The real shift is this:
Forecast quality is now directly tied to P&L
Blind spots are concentrated in short-term, high-impact events
Traditional accuracy metrics no longer reflect trading risk
Or more simply: if your model misses the ramp, it misses the market.
A More Reactive, Less Forgiving Market
As renewable penetration continues to grow, markets will become:
More reactive
More localized
More sensitive to timing errors
That raises the cost of being wrong. But it also increases the upside for those working with the right level of precision.
The advantage is no longer just having weather data. It has the right weather signal at the right moment.
Q&As
Question:
What makes the EURO1k model so accurate? Is it just spatial resolution, or does it use other meteorological data and techniques?
Answer:
Spatial resolution is part of it, but it’s not the whole story.
Other important factors include:
- vertical resolution,
- update frequency,
- the physical parameterizations we use,
- wake-effect representation,
- and the fact that the model is highly tuned toward the variables that matter most for power markets, especially solar and wind.
It’s also a non-trivial investment, both in the computing hardware needed to run it and in the R&D behind it.
Unlike broader public models like ECMWF, DWD, or the Met Office — which have to be generalists and perform well across a wide range of applications — we can focus our efforts specifically on energy-market-relevant forecasting.
We’re also quite unique in operating our own network of Meteodrones, and that data feeds into the overall system as well.
Question:
How realistic is it to use weather forecasts beyond short-term power trading — for example, for mid-term hedging in the futures market? Given that forecast accuracy drops beyond three days, is it realistic to trust weather forecasts for the next month?
Answer:
Beyond three days — and sometimes even before that — you need to think in terms of probabilistic or ensemble forecasts.
The key is not just asking what the most likely scenario is, but also understanding the spread of risk around it. That allows you to take a more informed position.
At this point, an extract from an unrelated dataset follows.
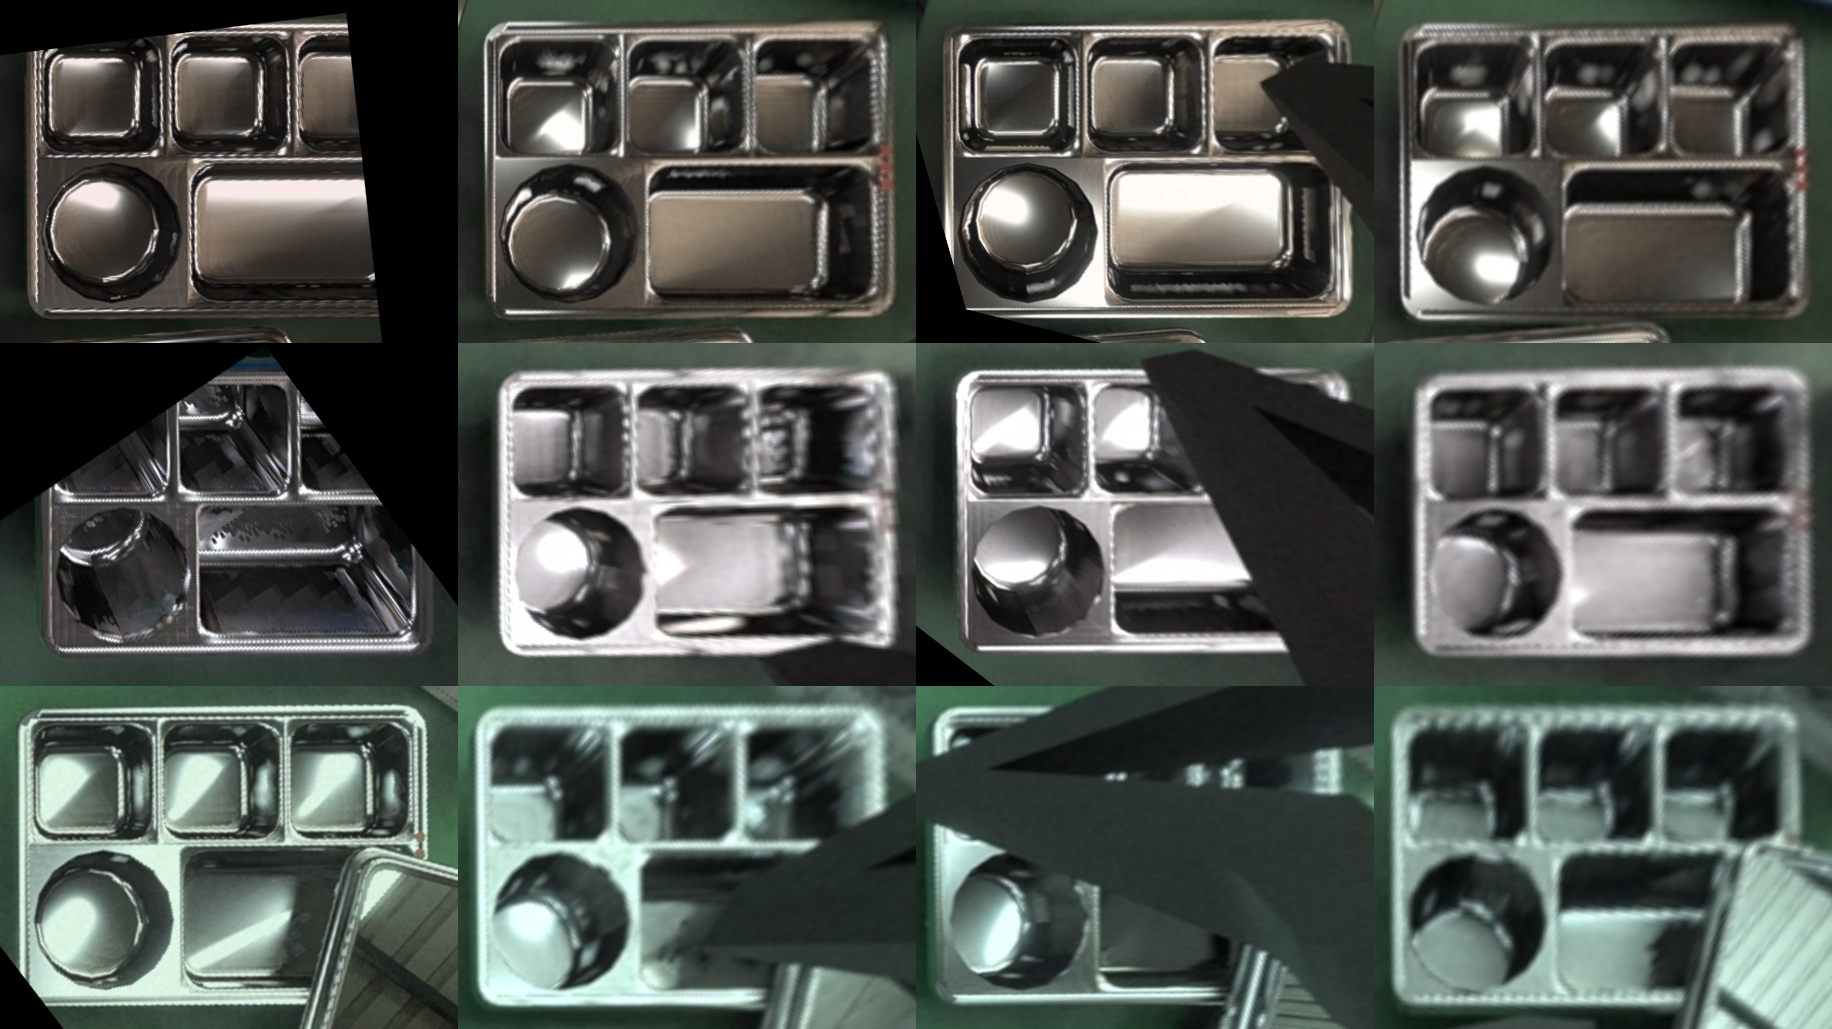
There are various probabilistic weather models available, and we make several of them available through the API. But the short answer is: yes, you can use weather information at longer horizons, but you need to think in terms of confidence and risk, not just a single deterministic forecast.
What helps is defining the economic effect of different scenarios. If you define a most-likely case, a best-case case, and a worst-case case, and understand the revenue implications of each, then you can hedge around those uncertainties — assuming you have the right hedging instruments available.
There will also be scenarios where the ensemble points strongly in one direction, and you can be more confident in taking a position. In other scenarios, uncertainty will be very high and a more risk-off approach makes sense.
The good news is that modern weather modeling makes all of this quantifiable. The challenge is how you use that information.